The compound has also been utilized in medicinal chemistry research. Fluorinated heterocycles are widely investigated because fluorine substitution can influence molecular properties that are important in drug design. Researchers have employed pyrazole-containing intermediates to generate libraries of compounds for biological evaluation. In these efforts, 1-(difluoromethyl)-1H-pyrazole-4-carboxylic acid has functioned as a precursor that enables the systematic preparation of analogs possessing a common fluorinated heterocyclic core.

Another documented application is in structure-activity relationship studies.
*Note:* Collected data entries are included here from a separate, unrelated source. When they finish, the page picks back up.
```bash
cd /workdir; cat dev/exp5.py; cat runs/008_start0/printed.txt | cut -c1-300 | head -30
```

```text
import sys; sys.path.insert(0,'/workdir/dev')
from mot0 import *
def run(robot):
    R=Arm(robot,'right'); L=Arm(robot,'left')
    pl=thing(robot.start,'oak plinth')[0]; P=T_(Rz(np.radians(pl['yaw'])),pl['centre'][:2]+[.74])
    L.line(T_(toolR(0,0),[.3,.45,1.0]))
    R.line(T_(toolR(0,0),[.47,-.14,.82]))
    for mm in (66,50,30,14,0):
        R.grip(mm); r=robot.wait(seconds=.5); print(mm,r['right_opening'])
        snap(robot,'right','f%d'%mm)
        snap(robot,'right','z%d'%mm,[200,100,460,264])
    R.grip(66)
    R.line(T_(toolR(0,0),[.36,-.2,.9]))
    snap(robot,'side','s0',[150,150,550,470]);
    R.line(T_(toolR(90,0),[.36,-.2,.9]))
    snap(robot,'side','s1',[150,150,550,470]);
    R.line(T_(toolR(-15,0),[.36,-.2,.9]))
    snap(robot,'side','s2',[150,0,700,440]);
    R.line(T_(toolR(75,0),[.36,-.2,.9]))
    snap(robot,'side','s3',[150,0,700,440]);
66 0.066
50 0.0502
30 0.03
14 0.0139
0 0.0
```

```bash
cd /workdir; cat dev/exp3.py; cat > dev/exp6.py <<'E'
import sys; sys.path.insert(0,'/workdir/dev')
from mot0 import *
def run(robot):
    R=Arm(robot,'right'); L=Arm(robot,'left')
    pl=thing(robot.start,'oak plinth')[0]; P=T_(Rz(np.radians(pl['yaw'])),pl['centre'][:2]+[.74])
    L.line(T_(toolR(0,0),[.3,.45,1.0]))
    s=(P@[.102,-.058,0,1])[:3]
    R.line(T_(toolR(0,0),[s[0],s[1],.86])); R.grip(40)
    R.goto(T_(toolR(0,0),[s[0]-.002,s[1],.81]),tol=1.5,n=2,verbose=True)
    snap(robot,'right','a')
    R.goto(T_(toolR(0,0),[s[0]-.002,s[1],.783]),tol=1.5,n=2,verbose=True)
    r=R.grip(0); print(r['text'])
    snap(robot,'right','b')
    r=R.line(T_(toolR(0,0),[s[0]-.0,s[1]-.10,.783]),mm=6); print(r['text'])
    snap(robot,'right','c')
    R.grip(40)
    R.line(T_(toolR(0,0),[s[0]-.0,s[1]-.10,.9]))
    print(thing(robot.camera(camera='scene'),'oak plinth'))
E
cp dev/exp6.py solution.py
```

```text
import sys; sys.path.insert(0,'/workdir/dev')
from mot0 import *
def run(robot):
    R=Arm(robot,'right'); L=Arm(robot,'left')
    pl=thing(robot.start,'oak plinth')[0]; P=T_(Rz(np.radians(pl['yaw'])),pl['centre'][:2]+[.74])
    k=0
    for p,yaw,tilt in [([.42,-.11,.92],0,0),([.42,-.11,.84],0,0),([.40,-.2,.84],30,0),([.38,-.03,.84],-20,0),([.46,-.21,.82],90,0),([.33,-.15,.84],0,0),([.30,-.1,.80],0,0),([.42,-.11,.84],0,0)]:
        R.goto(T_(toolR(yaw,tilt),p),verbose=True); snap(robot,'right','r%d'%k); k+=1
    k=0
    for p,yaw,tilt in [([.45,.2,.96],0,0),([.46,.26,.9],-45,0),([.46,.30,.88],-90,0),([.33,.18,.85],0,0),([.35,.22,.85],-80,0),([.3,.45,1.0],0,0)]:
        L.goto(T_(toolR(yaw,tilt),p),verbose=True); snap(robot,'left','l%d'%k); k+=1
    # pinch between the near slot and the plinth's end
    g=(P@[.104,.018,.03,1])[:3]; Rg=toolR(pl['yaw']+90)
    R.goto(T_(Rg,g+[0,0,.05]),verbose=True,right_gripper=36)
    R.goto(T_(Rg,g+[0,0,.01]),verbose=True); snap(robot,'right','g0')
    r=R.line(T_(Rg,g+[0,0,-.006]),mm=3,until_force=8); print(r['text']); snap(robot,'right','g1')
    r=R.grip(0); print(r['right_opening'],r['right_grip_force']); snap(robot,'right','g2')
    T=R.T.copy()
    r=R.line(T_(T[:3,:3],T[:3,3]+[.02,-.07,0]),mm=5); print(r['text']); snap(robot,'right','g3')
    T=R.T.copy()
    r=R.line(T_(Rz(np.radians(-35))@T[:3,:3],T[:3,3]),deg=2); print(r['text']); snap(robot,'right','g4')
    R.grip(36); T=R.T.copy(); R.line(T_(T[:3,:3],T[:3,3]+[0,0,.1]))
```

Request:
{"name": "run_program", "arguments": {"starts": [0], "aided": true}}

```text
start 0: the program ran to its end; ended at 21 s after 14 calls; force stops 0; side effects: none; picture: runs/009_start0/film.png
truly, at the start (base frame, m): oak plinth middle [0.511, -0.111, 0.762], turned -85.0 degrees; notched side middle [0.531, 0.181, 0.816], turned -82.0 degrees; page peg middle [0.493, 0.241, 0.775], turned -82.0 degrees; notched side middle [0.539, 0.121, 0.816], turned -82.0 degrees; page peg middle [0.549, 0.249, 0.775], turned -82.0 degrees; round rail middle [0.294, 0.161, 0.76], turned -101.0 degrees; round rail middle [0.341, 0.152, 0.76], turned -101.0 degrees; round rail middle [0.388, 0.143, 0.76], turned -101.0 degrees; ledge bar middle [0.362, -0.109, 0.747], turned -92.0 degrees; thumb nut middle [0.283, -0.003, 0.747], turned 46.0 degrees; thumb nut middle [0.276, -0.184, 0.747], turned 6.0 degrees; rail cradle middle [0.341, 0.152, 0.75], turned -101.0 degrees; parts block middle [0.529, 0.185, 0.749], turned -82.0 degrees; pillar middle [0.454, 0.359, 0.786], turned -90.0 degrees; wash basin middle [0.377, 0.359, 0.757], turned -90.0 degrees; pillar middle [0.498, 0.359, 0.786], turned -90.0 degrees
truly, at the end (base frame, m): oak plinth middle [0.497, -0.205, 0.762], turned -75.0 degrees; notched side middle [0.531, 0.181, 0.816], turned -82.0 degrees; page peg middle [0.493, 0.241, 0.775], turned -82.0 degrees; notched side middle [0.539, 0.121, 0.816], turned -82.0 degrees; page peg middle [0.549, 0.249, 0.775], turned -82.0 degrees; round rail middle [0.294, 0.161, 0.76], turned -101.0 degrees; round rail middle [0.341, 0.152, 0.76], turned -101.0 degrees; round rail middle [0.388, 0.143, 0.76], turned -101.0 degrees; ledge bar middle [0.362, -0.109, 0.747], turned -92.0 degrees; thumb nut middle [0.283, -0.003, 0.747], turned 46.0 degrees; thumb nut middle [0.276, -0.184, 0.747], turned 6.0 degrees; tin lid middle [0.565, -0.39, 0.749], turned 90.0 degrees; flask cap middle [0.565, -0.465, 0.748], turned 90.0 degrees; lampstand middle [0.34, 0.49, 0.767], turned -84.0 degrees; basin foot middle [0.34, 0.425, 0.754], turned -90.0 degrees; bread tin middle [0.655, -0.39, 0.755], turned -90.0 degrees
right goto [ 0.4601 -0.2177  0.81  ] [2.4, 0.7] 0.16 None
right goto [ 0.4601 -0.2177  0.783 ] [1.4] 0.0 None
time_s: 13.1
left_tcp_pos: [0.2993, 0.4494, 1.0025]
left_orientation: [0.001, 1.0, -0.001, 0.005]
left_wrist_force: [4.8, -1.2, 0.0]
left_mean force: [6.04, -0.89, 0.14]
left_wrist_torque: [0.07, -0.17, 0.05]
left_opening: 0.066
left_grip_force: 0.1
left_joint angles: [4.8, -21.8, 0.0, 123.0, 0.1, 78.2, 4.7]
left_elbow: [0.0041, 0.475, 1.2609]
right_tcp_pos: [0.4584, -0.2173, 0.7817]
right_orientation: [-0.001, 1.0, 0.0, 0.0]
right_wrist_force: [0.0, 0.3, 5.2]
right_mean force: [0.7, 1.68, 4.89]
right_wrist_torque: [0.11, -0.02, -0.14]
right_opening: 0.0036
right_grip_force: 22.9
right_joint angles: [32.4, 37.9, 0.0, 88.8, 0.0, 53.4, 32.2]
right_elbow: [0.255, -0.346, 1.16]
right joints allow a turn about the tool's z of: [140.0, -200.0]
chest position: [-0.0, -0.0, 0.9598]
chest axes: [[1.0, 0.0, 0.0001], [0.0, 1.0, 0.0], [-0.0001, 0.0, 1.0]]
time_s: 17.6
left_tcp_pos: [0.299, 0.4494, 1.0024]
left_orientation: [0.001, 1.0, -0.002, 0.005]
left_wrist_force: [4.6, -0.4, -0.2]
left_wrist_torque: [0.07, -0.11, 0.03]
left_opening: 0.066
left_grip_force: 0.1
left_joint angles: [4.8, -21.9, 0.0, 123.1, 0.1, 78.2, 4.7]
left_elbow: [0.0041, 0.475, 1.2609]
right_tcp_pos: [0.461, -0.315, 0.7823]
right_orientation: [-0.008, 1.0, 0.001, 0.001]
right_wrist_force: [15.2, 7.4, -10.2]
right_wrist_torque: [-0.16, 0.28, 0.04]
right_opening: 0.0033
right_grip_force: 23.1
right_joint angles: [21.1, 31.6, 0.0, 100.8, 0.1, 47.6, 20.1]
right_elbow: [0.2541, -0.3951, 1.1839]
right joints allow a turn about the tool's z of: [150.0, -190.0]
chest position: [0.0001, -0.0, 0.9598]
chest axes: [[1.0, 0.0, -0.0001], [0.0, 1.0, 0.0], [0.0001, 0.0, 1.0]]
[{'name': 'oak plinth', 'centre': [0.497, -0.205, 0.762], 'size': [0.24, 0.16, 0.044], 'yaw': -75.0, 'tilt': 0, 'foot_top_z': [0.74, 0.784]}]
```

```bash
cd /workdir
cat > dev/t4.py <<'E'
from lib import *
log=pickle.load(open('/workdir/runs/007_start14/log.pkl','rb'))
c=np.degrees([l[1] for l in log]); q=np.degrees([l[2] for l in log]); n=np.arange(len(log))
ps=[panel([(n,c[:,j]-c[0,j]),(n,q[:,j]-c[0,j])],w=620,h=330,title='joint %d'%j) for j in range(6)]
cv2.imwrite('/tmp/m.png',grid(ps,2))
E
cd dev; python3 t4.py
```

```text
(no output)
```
Such studies require the preparation of related compounds that differ in specific structural features. The availability of a pyrazole building block bearing both a difluoromethyl substituent and a reactive carboxylic acid group makes it possible to generate numerous derivatives while maintaining the same central heterocyclic scaffold. This capability has supported investigations into the effects of molecular modification on chemical and biological properties.

The compound has further served as a useful intermediate in heterocyclic chemistry. Carboxylic acid derivatives of pyrazoles are valuable synthetic precursors because they can undergo a variety of well-established transformations. Through reactions involving the carboxyl group, researchers can access amides, esters, and other functionalized products that may be difficult to prepare directly. Consequently, 1-(difluoromethyl)-1H-pyrazole-4-carboxylic acid has contributed to the broader development of fluorinated heterocyclic synthesis.

The importance of 1-(difluoromethyl)-1H-pyrazole-4-carboxylic acid lies in its established role as a fluorinated pyrazole intermediate. Published chemical and patent literature document its use in agrochemical research, medicinal chemistry, structure-activity relationship investigations, and synthetic methodology development. Through these applications, the compound has become part of the expanding field of fluorinated heterocyclic chemistry and has supported the preparation of numerous more complex organic molecules.